共にこれ凡夫のみ
日本仏教のお釈迦様である、聖徳太子様のさま。最近は、さまざまな評価がなされ、真偽に関しても、さまざまな学説が出されている。それはともかく、その後の日本仏教の精神の原型であることだけは確かで、親鸞さまにとっても、七高僧の教義とは違った方面で、太子の信仰の影響ははかりしれない。
憲法十七条。そのなかの有名な第十条。
「十にいはく、忿(こころのいかり)を絶ち、瞋(おもてのいかり)を棄(す)て、人の違(たが)うを怒らざれ。人みな心あり、心おのおの執(と)るところあり。彼是(ぜ)とすれば則ちわれは非とす。われ是とすれば則ち彼は非とす。われ必ず聖なるにあらず。彼必ず愚なるにあらず。共にこれ凡夫(ただびと)のみ。是非の理(ことわり)なんぞよく定むべき。相共に賢愚なること鐶(みみがね)の端(はし)なきがごとし。ここをもって、かの人瞋(いか)ると雖(いえど)も、かえってわが失(あやまち)を恐れよ。われ独(ひと)り得たりと雖も、衆に従いて同じく挙(おこな)え。」
だいたいの意訳ですが、
「心の中の憤りをなくし、憤りを表にもださぬのがよい。他人が自分と異なっているからといっても怒ってはならない。人それぞれに心(考え)があり、それぞれに我執があるのだ。相手が是と言っても、自分はよくないと思うし、自分が是だと思っても,相手にはよくないこともある。自分は絶対に聖人で、相手が絶対に愚者だというわけでもない。皆、共に凡人なのだ。そもそも,是非(これがよいとかよくない)などと、誰が定めうるのだろう。お互い、誰も賢くもあり、愚かでもある。それは耳輪(耳飾り)に端がないようなものだ。こういうわけで、相手がいきどおっていたら、むしろ自分に間違いがあるのではないかとおそれなさい。自分ではこれだと思っても、みんなの意見従って行動しなさい。」
日本仏教、いや日本人最高のスーパースターともいうべき、聖徳太子をして、「われ必ず聖なるにあらず。彼必ず愚なるにあらず。共にこれ凡夫(ただびと)のみ」と、言わしめているのである。なんという、自己内省と、そして他への慈しみの眼であろうか。それが、聖徳太子の聖徳太子であるゆえんだろう。

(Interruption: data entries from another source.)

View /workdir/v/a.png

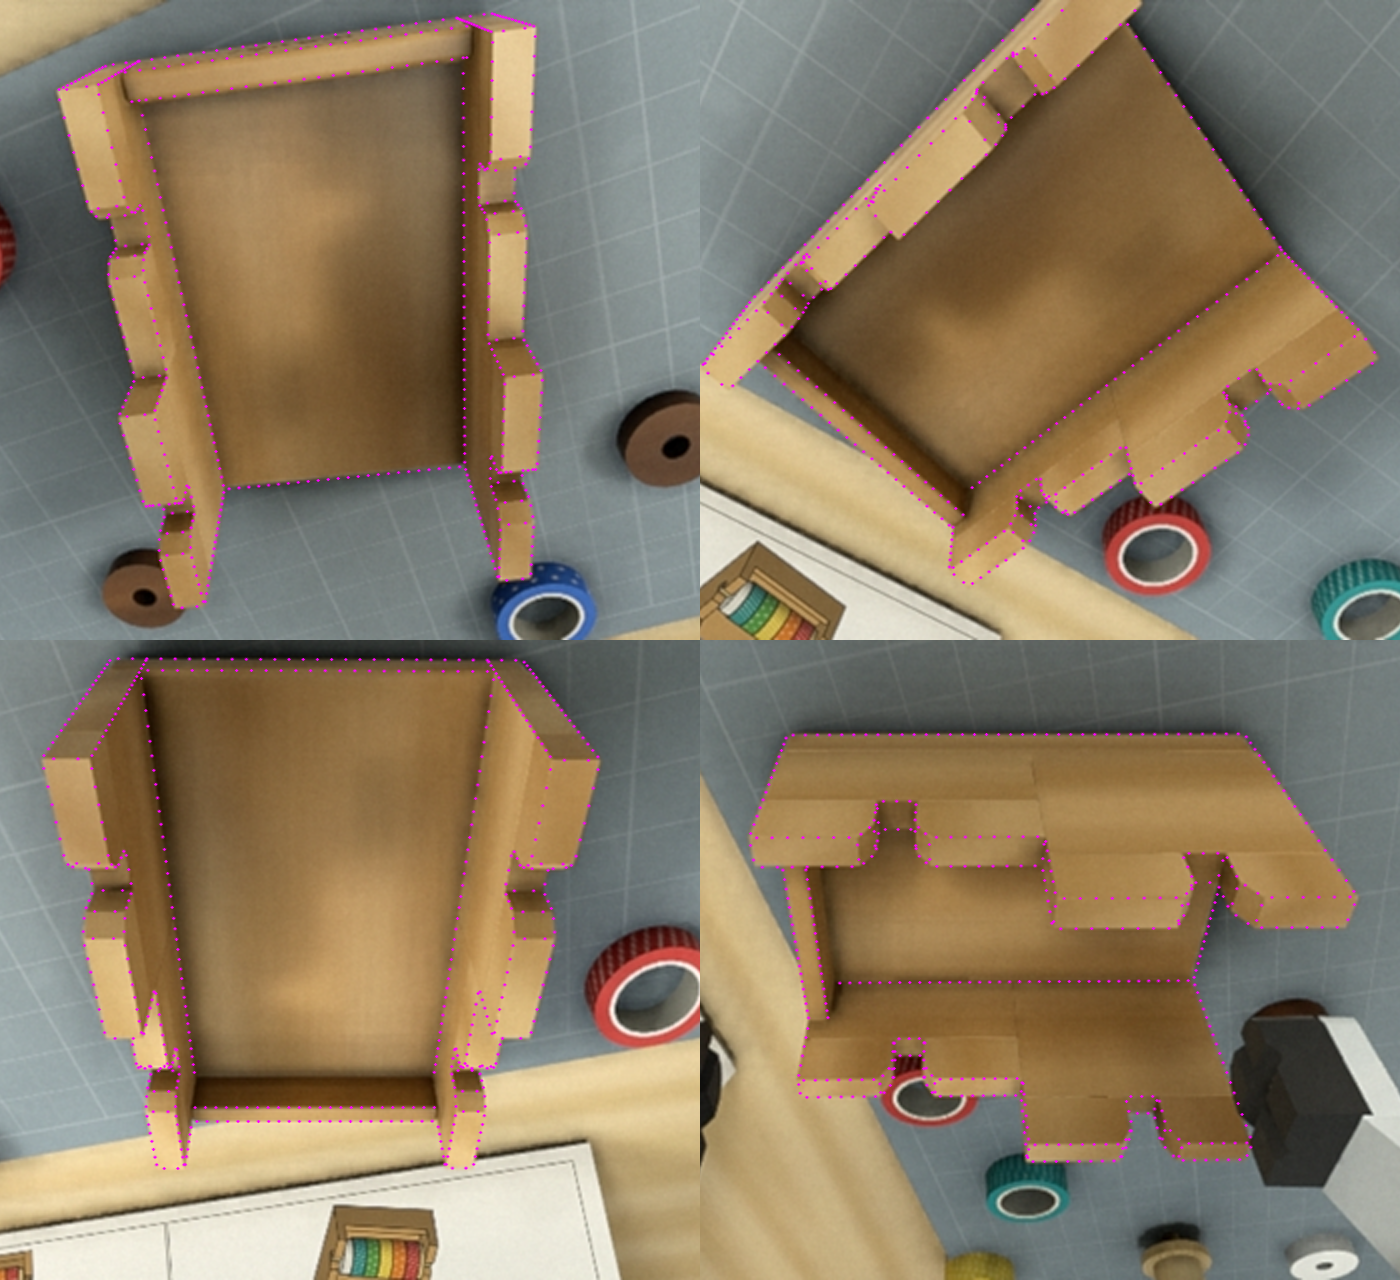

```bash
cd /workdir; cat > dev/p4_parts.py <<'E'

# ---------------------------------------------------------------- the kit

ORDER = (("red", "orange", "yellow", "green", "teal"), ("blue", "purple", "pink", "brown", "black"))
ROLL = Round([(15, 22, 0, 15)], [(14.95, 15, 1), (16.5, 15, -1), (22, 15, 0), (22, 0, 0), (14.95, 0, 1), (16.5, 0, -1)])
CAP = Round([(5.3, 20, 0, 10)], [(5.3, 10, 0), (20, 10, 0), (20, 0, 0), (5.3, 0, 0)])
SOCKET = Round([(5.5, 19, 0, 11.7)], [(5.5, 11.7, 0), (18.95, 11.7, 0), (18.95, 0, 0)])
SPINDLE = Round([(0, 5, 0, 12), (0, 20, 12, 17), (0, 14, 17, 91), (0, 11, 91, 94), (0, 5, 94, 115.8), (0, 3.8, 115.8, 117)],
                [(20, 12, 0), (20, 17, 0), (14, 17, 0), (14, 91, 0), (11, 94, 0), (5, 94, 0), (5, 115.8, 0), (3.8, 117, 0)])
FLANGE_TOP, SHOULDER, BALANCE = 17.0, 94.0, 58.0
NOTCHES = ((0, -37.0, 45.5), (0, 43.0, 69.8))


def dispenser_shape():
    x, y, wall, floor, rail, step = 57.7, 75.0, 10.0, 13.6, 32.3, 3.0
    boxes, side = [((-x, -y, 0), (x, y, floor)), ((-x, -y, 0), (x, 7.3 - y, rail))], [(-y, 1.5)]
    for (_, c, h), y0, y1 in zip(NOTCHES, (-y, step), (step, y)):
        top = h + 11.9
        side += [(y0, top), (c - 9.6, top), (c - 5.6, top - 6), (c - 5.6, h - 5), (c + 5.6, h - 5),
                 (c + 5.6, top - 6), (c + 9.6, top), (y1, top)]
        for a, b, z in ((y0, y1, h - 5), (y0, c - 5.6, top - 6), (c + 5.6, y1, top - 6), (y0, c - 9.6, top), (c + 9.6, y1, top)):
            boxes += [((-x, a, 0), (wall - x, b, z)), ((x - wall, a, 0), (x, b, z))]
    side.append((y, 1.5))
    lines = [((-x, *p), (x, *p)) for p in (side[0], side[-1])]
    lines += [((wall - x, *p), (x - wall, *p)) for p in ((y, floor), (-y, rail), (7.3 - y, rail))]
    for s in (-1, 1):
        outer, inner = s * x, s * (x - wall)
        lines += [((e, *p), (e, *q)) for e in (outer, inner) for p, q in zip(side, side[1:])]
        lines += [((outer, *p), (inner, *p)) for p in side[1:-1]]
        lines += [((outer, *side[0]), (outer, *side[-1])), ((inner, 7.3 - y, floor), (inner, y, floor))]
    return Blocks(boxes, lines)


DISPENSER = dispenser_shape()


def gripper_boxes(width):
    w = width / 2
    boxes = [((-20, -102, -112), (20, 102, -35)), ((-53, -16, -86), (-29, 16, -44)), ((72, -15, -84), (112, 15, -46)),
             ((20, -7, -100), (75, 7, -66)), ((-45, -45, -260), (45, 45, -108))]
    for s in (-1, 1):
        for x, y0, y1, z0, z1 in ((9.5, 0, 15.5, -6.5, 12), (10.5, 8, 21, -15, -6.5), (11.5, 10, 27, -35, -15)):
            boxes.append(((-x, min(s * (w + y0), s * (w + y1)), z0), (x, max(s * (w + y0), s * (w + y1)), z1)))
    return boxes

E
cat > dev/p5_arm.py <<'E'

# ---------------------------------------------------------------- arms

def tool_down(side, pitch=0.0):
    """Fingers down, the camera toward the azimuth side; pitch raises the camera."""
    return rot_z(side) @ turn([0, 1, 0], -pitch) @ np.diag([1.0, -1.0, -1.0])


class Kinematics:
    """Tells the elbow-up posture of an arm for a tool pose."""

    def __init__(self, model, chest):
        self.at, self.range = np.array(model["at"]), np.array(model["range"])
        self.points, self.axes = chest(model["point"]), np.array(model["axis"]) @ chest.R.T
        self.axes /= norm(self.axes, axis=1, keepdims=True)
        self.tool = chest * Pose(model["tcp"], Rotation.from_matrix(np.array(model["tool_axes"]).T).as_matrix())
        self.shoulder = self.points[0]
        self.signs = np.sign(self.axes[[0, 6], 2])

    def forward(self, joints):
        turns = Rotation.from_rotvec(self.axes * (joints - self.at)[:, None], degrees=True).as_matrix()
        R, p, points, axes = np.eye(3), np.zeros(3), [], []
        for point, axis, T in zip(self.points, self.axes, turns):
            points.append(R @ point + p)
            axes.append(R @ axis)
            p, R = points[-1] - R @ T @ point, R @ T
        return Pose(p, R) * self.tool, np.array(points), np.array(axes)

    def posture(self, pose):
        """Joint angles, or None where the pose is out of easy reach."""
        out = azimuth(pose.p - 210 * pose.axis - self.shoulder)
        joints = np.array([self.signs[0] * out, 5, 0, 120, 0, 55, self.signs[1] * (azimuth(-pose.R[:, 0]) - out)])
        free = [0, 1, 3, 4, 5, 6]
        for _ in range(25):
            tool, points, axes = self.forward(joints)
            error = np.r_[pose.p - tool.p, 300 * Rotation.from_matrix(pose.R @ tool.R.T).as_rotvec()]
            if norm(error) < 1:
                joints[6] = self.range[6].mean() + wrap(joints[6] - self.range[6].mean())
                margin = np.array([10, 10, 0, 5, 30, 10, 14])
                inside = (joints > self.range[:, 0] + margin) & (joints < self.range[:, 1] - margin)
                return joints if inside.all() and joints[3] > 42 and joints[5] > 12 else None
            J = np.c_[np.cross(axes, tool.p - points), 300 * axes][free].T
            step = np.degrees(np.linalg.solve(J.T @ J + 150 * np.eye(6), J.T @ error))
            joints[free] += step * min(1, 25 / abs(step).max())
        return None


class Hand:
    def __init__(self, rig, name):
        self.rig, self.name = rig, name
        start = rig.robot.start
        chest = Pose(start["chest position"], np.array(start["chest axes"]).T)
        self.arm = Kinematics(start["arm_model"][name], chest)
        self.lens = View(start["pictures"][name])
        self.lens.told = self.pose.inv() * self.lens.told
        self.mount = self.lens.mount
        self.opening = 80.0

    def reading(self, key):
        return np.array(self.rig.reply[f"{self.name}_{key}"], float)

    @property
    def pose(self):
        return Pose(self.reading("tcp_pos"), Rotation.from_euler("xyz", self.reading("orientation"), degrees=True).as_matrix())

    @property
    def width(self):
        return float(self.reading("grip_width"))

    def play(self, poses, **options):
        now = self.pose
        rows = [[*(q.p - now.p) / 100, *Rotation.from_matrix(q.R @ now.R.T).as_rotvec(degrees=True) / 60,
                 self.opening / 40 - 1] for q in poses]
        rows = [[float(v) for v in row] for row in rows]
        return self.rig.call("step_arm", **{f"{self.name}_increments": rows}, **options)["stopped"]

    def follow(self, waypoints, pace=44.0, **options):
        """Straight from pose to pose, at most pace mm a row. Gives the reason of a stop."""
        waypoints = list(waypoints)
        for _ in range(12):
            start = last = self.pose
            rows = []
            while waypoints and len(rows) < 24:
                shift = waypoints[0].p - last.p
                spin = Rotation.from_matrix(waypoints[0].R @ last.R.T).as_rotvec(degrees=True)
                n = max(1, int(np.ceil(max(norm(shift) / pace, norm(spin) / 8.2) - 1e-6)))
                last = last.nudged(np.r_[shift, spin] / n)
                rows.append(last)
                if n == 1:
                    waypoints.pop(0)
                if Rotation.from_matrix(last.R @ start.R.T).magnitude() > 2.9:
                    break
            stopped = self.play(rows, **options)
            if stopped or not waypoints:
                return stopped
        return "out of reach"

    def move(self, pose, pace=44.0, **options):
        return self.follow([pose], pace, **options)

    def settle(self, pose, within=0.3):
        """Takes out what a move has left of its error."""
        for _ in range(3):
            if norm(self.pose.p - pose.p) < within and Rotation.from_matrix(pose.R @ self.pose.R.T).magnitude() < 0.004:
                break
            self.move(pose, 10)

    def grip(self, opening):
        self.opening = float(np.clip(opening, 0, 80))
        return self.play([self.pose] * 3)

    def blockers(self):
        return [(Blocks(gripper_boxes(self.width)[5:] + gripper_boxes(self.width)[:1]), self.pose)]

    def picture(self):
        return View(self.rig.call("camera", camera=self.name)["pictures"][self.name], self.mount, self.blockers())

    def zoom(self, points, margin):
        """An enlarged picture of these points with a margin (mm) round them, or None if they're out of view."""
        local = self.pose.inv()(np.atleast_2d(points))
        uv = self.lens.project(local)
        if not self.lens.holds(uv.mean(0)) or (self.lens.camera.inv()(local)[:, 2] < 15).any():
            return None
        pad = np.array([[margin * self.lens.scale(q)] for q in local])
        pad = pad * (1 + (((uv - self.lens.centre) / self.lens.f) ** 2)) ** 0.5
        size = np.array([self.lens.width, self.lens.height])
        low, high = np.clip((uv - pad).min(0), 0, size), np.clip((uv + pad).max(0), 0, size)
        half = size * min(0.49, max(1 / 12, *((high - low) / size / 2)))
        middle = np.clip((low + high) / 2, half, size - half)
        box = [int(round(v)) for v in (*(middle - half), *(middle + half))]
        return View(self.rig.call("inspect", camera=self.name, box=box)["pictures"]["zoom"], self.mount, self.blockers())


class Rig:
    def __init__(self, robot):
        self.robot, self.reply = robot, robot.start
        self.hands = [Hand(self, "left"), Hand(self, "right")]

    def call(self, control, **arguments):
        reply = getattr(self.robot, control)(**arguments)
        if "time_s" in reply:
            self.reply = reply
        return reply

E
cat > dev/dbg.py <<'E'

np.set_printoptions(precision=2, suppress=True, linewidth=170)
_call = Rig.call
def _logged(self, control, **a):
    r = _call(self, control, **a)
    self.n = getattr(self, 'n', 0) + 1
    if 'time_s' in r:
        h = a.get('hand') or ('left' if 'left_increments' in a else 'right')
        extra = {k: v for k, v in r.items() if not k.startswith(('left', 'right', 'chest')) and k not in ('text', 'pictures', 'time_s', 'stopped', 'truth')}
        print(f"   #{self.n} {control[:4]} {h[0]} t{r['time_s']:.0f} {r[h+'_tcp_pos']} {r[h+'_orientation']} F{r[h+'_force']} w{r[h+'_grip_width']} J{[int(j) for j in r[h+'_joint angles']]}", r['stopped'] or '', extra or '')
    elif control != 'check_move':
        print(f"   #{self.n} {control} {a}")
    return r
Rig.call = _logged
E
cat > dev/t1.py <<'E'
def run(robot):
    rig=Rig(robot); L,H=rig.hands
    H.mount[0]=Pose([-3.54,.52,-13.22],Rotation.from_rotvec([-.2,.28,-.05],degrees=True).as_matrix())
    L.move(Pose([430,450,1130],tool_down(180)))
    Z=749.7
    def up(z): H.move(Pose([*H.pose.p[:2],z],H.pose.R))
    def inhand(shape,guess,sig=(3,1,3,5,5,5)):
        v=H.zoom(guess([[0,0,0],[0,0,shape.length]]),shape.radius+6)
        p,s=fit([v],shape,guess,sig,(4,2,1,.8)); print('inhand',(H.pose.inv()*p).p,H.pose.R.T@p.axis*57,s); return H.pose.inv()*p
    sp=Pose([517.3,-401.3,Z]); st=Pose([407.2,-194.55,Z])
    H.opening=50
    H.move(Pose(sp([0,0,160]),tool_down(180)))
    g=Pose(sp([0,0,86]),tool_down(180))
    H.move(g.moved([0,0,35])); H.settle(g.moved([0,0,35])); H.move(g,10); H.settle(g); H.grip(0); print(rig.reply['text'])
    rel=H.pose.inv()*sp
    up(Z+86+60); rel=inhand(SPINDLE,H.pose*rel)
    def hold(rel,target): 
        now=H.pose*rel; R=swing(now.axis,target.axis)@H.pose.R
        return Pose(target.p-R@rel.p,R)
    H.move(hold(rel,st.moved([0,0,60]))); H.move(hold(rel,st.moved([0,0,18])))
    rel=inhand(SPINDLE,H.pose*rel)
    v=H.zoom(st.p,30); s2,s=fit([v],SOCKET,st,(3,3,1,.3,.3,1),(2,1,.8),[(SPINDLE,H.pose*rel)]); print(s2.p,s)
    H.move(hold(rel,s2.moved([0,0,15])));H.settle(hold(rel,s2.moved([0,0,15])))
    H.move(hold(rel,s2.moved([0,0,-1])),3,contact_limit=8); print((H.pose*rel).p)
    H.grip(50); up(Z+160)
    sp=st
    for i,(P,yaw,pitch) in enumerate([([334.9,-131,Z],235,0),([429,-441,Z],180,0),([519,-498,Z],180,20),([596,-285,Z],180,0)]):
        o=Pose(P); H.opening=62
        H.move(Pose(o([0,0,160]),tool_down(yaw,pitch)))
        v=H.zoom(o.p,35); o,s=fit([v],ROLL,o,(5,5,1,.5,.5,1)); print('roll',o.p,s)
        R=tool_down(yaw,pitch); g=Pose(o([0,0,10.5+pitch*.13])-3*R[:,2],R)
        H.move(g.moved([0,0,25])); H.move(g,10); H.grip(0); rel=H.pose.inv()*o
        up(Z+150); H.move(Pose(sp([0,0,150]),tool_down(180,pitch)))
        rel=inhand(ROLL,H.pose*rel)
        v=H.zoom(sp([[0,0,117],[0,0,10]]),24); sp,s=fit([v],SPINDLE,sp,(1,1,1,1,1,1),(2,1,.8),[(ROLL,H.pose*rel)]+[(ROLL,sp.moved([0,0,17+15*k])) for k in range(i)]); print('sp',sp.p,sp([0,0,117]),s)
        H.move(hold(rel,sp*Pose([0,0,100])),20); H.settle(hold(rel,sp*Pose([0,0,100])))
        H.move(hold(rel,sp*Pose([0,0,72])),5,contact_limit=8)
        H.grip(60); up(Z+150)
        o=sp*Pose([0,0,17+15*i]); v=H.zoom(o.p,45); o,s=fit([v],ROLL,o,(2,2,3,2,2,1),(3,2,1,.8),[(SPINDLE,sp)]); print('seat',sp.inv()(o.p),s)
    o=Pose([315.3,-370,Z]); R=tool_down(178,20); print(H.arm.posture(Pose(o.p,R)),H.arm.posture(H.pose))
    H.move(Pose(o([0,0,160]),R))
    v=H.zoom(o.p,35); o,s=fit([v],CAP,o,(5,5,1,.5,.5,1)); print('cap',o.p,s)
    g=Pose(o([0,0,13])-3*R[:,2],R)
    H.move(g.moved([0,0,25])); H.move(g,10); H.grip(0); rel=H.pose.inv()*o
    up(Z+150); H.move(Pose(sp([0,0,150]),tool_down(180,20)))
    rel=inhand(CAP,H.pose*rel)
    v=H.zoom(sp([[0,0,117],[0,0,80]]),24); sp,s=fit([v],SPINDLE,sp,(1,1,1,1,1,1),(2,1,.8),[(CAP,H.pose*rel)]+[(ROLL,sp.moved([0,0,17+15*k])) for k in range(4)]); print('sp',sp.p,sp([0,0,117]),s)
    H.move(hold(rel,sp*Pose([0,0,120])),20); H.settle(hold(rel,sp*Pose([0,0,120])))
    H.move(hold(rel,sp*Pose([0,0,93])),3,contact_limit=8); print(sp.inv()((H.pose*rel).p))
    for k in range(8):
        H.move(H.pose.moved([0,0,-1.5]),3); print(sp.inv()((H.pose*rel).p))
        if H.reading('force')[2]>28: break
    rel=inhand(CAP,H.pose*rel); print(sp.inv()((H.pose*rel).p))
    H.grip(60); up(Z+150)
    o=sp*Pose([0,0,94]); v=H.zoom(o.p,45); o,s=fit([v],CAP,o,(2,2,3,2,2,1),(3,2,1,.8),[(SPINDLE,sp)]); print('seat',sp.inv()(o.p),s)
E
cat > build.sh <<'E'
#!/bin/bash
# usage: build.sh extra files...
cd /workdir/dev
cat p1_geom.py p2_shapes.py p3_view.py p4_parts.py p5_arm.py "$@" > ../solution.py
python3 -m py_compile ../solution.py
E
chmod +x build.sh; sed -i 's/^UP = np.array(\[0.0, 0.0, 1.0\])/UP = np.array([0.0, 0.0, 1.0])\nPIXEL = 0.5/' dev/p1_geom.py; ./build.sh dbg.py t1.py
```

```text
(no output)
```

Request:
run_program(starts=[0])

ところが、低下の凡夫の私達は、うぬぼれ、我が身を買いかぶている。我に是があり、すぐ良しになり、他が愚かで、悪しにしていく。自分は善人であり、聖人であり、相手は極重悪人なのである。(法座の味わいとは真反対やね)。それで、すぐ他人のせいで傷ついたと罵り、相手や都合の悪い他を攻撃していくのである。
そのためには、自分を正当化し、我が身を常に立派な大義名分で飾っていく。それのみならず、それが多くの人を惑わすことにでもなれば、目も当てられない。しかも、もしその根底に遺恨ともいうべき恨みや怒りを内在しているとしてなら、最期には、きっと、その恨みは我が身を突き刺す恐ろしい刃になって帰ってくるこも知らずにだ。
実は「破邪顕正」の利剣は、他に向けるものではない。「邪」は、わが身以外にはなく、そして、「正」は南無阿弥陀仏以外にはないのである。つまり、迷いのわが心の捕らわれ、誤った見解、わが無明こそが、「邪」そのものである。そのわが自力のこころを破るための南無阿弥陀仏の利剣なのであるから、決して他を攻撃する剣ではない。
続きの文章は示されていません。